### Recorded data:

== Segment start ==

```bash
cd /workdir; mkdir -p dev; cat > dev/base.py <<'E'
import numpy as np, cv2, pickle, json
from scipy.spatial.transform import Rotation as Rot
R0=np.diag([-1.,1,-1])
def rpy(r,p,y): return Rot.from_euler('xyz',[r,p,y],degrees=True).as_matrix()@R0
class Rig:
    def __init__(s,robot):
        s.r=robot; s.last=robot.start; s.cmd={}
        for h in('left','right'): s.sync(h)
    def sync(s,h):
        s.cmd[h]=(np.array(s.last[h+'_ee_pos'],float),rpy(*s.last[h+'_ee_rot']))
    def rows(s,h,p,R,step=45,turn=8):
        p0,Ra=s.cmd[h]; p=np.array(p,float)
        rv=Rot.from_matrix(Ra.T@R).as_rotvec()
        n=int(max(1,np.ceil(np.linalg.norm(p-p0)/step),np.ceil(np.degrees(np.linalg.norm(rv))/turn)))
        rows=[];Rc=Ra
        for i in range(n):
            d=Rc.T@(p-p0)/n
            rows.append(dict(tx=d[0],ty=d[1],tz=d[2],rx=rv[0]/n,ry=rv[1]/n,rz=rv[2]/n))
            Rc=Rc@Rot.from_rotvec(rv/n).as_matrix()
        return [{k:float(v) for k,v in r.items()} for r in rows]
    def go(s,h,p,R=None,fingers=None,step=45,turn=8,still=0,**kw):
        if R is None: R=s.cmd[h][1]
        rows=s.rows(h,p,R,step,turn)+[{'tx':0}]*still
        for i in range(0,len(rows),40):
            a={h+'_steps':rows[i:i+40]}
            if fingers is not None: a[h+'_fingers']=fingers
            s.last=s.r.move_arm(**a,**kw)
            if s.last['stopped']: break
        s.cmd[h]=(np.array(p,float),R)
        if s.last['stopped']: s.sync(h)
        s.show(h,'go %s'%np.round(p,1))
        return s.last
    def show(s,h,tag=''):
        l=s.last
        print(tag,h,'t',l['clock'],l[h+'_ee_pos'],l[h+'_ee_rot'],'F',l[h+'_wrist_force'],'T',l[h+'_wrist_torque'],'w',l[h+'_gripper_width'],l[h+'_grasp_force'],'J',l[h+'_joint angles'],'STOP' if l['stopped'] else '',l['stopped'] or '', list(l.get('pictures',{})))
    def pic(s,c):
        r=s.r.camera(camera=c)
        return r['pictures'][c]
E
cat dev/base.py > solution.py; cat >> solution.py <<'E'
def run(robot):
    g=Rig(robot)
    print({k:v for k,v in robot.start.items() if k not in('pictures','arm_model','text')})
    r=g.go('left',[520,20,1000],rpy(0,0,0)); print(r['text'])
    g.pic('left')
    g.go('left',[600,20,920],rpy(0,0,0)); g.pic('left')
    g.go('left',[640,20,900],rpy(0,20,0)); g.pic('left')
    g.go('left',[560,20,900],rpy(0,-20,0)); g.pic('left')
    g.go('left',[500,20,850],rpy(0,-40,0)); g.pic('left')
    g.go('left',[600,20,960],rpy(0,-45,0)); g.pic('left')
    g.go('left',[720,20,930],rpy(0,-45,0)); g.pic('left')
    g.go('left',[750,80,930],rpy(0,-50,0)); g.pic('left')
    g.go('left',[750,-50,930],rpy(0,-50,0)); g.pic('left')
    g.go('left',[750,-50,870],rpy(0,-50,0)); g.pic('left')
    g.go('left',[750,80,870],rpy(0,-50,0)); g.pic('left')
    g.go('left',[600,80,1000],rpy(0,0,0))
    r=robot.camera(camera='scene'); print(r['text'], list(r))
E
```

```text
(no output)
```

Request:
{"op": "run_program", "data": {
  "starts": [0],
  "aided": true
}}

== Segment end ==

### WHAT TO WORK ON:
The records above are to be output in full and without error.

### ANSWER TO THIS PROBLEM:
```bash
cd /workdir; mkdir -p dev; cat > dev/base.py <<'E'
import numpy as np, cv2, pickle, json
from scipy.spatial.transform import Rotation as Rot
R0=np.diag([-1.,1,-1])
def rpy(r,p,y): return Rot.from_euler('xyz',[r,p,y],degrees=True).as_matrix()@R0
class Rig:
    def __init__(s,robot):
        s.r=robot; s.last=robot.start; s.cmd={}
        for h in('left','right'): s.sync(h)
    def sync(s,h):
        s.cmd[h]=(np.array(s.last[h+'_ee_pos'],float),rpy(*s.last[h+'_ee_rot']))
    def rows(s,h,p,R,step=45,turn=8):
        p0,Ra=s.cmd[h]; p=np.array(p,float)
        rv=Rot.from_matrix(Ra.T@R).as_rotvec()
        n=int(max(1,np.ceil(np.linalg.norm(p-p0)/step),np.ceil(np.degrees(np.linalg.norm(rv))/turn)))
        rows=[];Rc=Ra
        for i in range(n):
            d=Rc.T@(p-p0)/n
            rows.append(dict(tx=d[0],ty=d[1],tz=d[2],rx=rv[0]/n,ry=rv[1]/n,rz=rv[2]/n))
            Rc=Rc@Rot.from_rotvec(rv/n).as_matrix()
        return [{k:float(v) for k,v in r.items()} for r in rows]
    def go(s,h,p,R=None,fingers=None,step=45,turn=8,still=0,**kw):
        if R is None: R=s.cmd[h][1]
        rows=s.rows(h,p,R,step,turn)+[{'tx':0}]*still
        for i in range(0,len(rows),40):
            a={h+'_steps':rows[i:i+40]}
            if fingers is not None: a[h+'_fingers']=fingers
            s.last=s.r.move_arm(**a,**kw)
            if s.last['stopped']: break
        s.cmd[h]=(np.array(p,float),R)
        if s.last['stopped']: s.sync(h)
        s.show(h,'go %s'%np.round(p,1))
        return s.last
    def show(s,h,tag=''):
        l=s.last
        print(tag,h,'t',l['clock'],l[h+'_ee_pos'],l[h+'_ee_rot'],'F',l[h+'_wrist_force'],'T',l[h+'_wrist_torque'],'w',l[h+'_gripper_width'],l[h+'_grasp_force'],'J',l[h+'_joint angles'],'STOP' if l['stopped'] else '',l['stopped'] or '', list(l.get('pictures',{})))
    def pic(s,c):
        r=s.r.camera(camera=c)
        return r['pictures'][c]
E
cat dev/base.py > solution.py; cat >> solution.py <<'E'
def run(robot):
    g=Rig(robot)
    print({k:v for k,v in robot.start.items() if k not in('pictures','arm_model','text')})
    r=g.go('left',[520,20,1000],rpy(0,0,0)); print(r['text'])
    g.pic('left')
    g.go('left',[600,20,920],rpy(0,0,0)); g.pic('left')
    g.go('left',[640,20,900],rpy(0,20,0)); g.pic('left')
    g.go('left',[560,20,900],rpy(0,-20,0)); g.pic('left')
    g.go('left',[500,20,850],rpy(0,-40,0)); g.pic('left')
    g.go('left',[600,20,960],rpy(0,-45,0)); g.pic('left')
    g.go('left',[720,20,930],rpy(0,-45,0)); g.pic('left')
    g.go('left',[750,80,930],rpy(0,-50,0)); g.pic('left')
    g.go('left',[750,-50,930],rpy(0,-50,0)); g.pic('left')
    g.go('left',[750,-50,870],rpy(0,-50,0)); g.pic('left')
    g.go('left',[750,80,870],rpy(0,-50,0)); g.pic('left')
    g.go('left',[600,80,1000],rpy(0,0,0))
    r=robot.camera(camera='scene'); print(r['text'], list(r))
E
```

```text
(no output)
```

Request:
{"op": "run_program", "data": {
  "starts": [0],
  "aided": true
}}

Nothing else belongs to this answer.